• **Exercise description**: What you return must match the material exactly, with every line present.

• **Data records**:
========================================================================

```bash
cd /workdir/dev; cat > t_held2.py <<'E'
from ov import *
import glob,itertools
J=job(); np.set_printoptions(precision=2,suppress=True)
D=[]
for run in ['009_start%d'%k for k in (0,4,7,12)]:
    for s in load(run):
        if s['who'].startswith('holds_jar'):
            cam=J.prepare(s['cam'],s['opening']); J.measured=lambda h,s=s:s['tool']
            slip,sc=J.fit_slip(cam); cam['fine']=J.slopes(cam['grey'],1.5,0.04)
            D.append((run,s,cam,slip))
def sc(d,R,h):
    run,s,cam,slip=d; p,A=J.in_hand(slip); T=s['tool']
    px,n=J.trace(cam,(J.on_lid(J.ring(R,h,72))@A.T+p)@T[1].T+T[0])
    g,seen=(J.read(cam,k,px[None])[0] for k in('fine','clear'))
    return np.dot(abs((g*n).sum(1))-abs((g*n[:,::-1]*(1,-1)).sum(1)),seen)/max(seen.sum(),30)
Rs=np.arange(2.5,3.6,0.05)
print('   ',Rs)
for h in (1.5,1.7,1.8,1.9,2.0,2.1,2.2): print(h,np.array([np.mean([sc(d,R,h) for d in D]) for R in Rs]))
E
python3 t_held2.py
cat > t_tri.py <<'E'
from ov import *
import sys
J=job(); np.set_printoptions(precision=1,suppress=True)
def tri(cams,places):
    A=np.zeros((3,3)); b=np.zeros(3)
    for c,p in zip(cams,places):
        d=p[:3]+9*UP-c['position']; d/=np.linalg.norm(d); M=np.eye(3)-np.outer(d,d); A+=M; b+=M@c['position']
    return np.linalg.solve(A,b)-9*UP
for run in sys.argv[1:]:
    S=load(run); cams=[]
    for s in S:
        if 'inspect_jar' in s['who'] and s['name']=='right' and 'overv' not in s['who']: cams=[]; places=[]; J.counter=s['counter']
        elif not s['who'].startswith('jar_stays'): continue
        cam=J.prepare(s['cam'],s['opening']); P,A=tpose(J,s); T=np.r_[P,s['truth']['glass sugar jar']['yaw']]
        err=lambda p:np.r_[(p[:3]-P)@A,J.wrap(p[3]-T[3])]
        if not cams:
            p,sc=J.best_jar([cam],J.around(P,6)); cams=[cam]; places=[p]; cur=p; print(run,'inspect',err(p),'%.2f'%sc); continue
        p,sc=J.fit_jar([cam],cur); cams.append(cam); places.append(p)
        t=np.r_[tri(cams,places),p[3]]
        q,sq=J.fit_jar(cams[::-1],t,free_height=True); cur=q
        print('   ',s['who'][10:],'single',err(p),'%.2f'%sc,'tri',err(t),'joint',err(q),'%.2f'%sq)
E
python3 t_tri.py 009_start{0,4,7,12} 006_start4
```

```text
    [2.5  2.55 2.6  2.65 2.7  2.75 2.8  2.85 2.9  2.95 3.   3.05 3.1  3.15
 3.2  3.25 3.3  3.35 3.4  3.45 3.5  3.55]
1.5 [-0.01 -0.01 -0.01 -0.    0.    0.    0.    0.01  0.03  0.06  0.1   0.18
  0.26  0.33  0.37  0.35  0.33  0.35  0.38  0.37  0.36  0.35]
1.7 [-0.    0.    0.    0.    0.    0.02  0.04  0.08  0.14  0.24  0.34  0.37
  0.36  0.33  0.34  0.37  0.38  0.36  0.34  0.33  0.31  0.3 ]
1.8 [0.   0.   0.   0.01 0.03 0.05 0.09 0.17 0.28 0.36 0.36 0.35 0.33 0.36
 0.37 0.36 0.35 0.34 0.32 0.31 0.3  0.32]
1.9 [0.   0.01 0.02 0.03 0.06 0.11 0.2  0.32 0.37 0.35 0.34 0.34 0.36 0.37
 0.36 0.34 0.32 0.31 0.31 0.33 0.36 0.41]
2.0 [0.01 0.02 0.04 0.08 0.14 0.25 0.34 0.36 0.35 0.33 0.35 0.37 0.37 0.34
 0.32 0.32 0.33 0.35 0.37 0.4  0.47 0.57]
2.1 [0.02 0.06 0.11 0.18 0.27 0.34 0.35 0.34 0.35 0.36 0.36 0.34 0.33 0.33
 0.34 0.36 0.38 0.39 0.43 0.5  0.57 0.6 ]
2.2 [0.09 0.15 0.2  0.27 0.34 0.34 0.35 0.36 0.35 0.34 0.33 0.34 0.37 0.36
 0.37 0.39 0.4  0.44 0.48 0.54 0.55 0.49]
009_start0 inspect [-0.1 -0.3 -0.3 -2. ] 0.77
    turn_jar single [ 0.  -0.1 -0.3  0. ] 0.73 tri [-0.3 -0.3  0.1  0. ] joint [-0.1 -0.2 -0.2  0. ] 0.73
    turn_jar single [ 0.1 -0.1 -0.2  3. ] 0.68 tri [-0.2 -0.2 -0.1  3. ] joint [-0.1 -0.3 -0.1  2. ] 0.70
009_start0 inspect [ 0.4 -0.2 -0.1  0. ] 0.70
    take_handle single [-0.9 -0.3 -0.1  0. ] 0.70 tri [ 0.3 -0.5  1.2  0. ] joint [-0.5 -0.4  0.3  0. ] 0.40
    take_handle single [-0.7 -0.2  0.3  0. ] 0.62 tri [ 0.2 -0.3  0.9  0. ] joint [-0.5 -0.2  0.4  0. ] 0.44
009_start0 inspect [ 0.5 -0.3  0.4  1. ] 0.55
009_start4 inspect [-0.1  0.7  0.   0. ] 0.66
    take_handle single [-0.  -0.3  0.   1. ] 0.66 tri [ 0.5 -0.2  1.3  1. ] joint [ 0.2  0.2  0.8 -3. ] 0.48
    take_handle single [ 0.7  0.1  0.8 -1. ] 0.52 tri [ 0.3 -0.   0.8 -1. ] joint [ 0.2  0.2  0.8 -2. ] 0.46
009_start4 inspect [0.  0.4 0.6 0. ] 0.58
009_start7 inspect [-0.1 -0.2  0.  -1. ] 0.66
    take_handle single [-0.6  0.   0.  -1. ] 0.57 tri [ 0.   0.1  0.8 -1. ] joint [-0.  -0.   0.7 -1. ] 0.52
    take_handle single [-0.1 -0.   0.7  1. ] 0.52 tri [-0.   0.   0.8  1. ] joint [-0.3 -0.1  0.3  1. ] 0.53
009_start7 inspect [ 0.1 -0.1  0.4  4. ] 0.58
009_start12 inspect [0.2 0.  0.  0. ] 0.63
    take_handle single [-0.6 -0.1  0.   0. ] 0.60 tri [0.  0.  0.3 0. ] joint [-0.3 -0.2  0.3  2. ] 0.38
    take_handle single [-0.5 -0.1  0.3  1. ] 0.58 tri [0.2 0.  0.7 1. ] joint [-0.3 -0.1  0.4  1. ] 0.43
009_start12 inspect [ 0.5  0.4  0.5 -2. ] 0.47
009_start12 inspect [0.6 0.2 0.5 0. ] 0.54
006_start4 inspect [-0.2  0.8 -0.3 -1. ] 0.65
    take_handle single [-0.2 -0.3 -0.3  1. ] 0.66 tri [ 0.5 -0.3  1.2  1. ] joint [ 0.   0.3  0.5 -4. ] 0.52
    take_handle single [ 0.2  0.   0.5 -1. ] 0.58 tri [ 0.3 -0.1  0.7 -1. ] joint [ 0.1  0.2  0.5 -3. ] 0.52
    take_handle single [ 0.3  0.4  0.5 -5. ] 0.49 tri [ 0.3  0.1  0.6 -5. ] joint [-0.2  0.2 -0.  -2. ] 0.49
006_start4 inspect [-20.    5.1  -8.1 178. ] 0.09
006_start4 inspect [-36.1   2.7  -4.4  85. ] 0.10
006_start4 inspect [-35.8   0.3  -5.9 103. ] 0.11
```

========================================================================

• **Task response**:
```bash
cd /workdir/dev; cat > t_held2.py <<'E'
from ov import *
import glob,itertools
J=job(); np.set_printoptions(precision=2,suppress=True)
D=[]
for run in ['009_start%d'%k for k in (0,4,7,12)]:
    for s in load(run):
        if s['who'].startswith('holds_jar'):
            cam=J.prepare(s['cam'],s['opening']); J.measured=lambda h,s=s:s['tool']
            slip,sc=J.fit_slip(cam); cam['fine']=J.slopes(cam['grey'],1.5,0.04)
            D.append((run,s,cam,slip))
def sc(d,R,h):
    run,s,cam,slip=d; p,A=J.in_hand(slip); T=s['tool']
    px,n=J.trace(cam,(J.on_lid(J.ring(R,h,72))@A.T+p)@T[1].T+T[0])
    g,seen=(J.read(cam,k,px[None])[0] for k in('fine','clear'))
    return np.dot(abs((g*n).sum(1))-abs((g*n[:,::-1]*(1,-1)).sum(1)),seen)/max(seen.sum(),30)
Rs=np.arange(2.5,3.6,0.05)
print('   ',Rs)
for h in (1.5,1.7,1.8,1.9,2.0,2.1,2.2): print(h,np.array([np.mean([sc(d,R,h) for d in D]) for R in Rs]))
E
python3 t_held2.py
cat > t_tri.py <<'E'
from ov import *
import sys
J=job(); np.set_printoptions(precision=1,suppress=True)
def tri(cams,places):
    A=np.zeros((3,3)); b=np.zeros(3)
    for c,p in zip(cams,places):
        d=p[:3]+9*UP-c['position']; d/=np.linalg.norm(d); M=np.eye(3)-np.outer(d,d); A+=M; b+=M@c['position']
    return np.linalg.solve(A,b)-9*UP
for run in sys.argv[1:]:
    S=load(run); cams=[]
    for s in S:
        if 'inspect_jar' in s['who'] and s['name']=='right' and 'overv' not in s['who']: cams=[]; places=[]; J.counter=s['counter']
        elif not s['who'].startswith('jar_stays'): continue
        cam=J.prepare(s['cam'],s['opening']); P,A=tpose(J,s); T=np.r_[P,s['truth']['glass sugar jar']['yaw']]
        err=lambda p:np.r_[(p[:3]-P)@A,J.wrap(p[3]-T[3])]
        if not cams:
            p,sc=J.best_jar([cam],J.around(P,6)); cams=[cam]; places=[p]; cur=p; print(run,'inspect',err(p),'%.2f'%sc); continue
        p,sc=J.fit_jar([cam],cur); cams.append(cam); places.append(p)
        t=np.r_[tri(cams,places),p[3]]
        q,sq=J.fit_jar(cams[::-1],t,free_height=True); cur=q
        print('   ',s['who'][10:],'single',err(p),'%.2f'%sc,'tri',err(t),'joint',err(q),'%.2f'%sq)
E
python3 t_tri.py 009_start{0,4,7,12} 006_start4
```

```text
    [2.5  2.55 2.6  2.65 2.7  2.75 2.8  2.85 2.9  2.95 3.   3.05 3.1  3.15
 3.2  3.25 3.3  3.35 3.4  3.45 3.5  3.55]
1.5 [-0.01 -0.01 -0.01 -0.    0.    0.    0.    0.01  0.03  0.06  0.1   0.18
  0.26  0.33  0.37  0.35  0.33  0.35  0.38  0.37  0.36  0.35]
1.7 [-0.    0.    0.    0.    0.    0.02  0.04  0.08  0.14  0.24  0.34  0.37
  0.36  0.33  0.34  0.37  0.38  0.36  0.34  0.33  0.31  0.3 ]
1.8 [0.   0.   0.   0.01 0.03 0.05 0.09 0.17 0.28 0.36 0.36 0.35 0.33 0.36
 0.37 0.36 0.35 0.34 0.32 0.31 0.3  0.32]
1.9 [0.   0.01 0.02 0.03 0.06 0.11 0.2  0.32 0.37 0.35 0.34 0.34 0.36 0.37
 0.36 0.34 0.32 0.31 0.31 0.33 0.36 0.41]
2.0 [0.01 0.02 0.04 0.08 0.14 0.25 0.34 0.36 0.35 0.33 0.35 0.37 0.37 0.34
 0.32 0.32 0.33 0.35 0.37 0.4  0.47 0.57]
2.1 [0.02 0.06 0.11 0.18 0.27 0.34 0.35 0.34 0.35 0.36 0.36 0.34 0.33 0.33
 0.34 0.36 0.38 0.39 0.43 0.5  0.57 0.6 ]
2.2 [0.09 0.15 0.2  0.27 0.34 0.34 0.35 0.36 0.35 0.34 0.33 0.34 0.37 0.36
 0.37 0.39 0.4  0.44 0.48 0.54 0.55 0.49]
009_start0 inspect [-0.1 -0.3 -0.3 -2. ] 0.77
    turn_jar single [ 0.  -0.1 -0.3  0. ] 0.73 tri [-0.3 -0.3  0.1  0. ] joint [-0.1 -0.2 -0.2  0. ] 0.73
    turn_jar single [ 0.1 -0.1 -0.2  3. ] 0.68 tri [-0.2 -0.2 -0.1  3. ] joint [-0.1 -0.3 -0.1  2. ] 0.70
009_start0 inspect [ 0.4 -0.2 -0.1  0. ] 0.70
    take_handle single [-0.9 -0.3 -0.1  0. ] 0.70 tri [ 0.3 -0.5  1.2  0. ] joint [-0.5 -0.4  0.3  0. ] 0.40
    take_handle single [-0.7 -0.2  0.3  0. ] 0.62 tri [ 0.2 -0.3  0.9  0. ] joint [-0.5 -0.2  0.4  0. ] 0.44
009_start0 inspect [ 0.5 -0.3  0.4  1. ] 0.55
009_start4 inspect [-0.1  0.7  0.   0. ] 0.66
    take_handle single [-0.  -0.3  0.   1. ] 0.66 tri [ 0.5 -0.2  1.3  1. ] joint [ 0.2  0.2  0.8 -3. ] 0.48
    take_handle single [ 0.7  0.1  0.8 -1. ] 0.52 tri [ 0.3 -0.   0.8 -1. ] joint [ 0.2  0.2  0.8 -2. ] 0.46
009_start4 inspect [0.  0.4 0.6 0. ] 0.58
009_start7 inspect [-0.1 -0.2  0.  -1. ] 0.66
    take_handle single [-0.6  0.   0.  -1. ] 0.57 tri [ 0.   0.1  0.8 -1. ] joint [-0.  -0.   0.7 -1. ] 0.52
    take_handle single [-0.1 -0.   0.7  1. ] 0.52 tri [-0.   0.   0.8  1. ] joint [-0.3 -0.1  0.3  1. ] 0.53
009_start7 inspect [ 0.1 -0.1  0.4  4. ] 0.58
009_start12 inspect [0.2 0.  0.  0. ] 0.63
    take_handle single [-0.6 -0.1  0.   0. ] 0.60 tri [0.  0.  0.3 0. ] joint [-0.3 -0.2  0.3  2. ] 0.38
    take_handle single [-0.5 -0.1  0.3  1. ] 0.58 tri [0.2 0.  0.7 1. ] joint [-0.3 -0.1  0.4  1. ] 0.43
009_start12 inspect [ 0.5  0.4  0.5 -2. ] 0.47
009_start12 inspect [0.6 0.2 0.5 0. ] 0.54
006_start4 inspect [-0.2  0.8 -0.3 -1. ] 0.65
    take_handle single [-0.2 -0.3 -0.3  1. ] 0.66 tri [ 0.5 -0.3  1.2  1. ] joint [ 0.   0.3  0.5 -4. ] 0.52
    take_handle single [ 0.2  0.   0.5 -1. ] 0.58 tri [ 0.3 -0.1  0.7 -1. ] joint [ 0.1  0.2  0.5 -3. ] 0.52
    take_handle single [ 0.3  0.4  0.5 -5. ] 0.49 tri [ 0.3  0.1  0.6 -5. ] joint [-0.2  0.2 -0.  -2. ] 0.49
006_start4 inspect [-20.    5.1  -8.1 178. ] 0.09
006_start4 inspect [-36.1   2.7  -4.4  85. ] 0.10
006_start4 inspect [-35.8   0.3  -5.9 103. ] 0.11
```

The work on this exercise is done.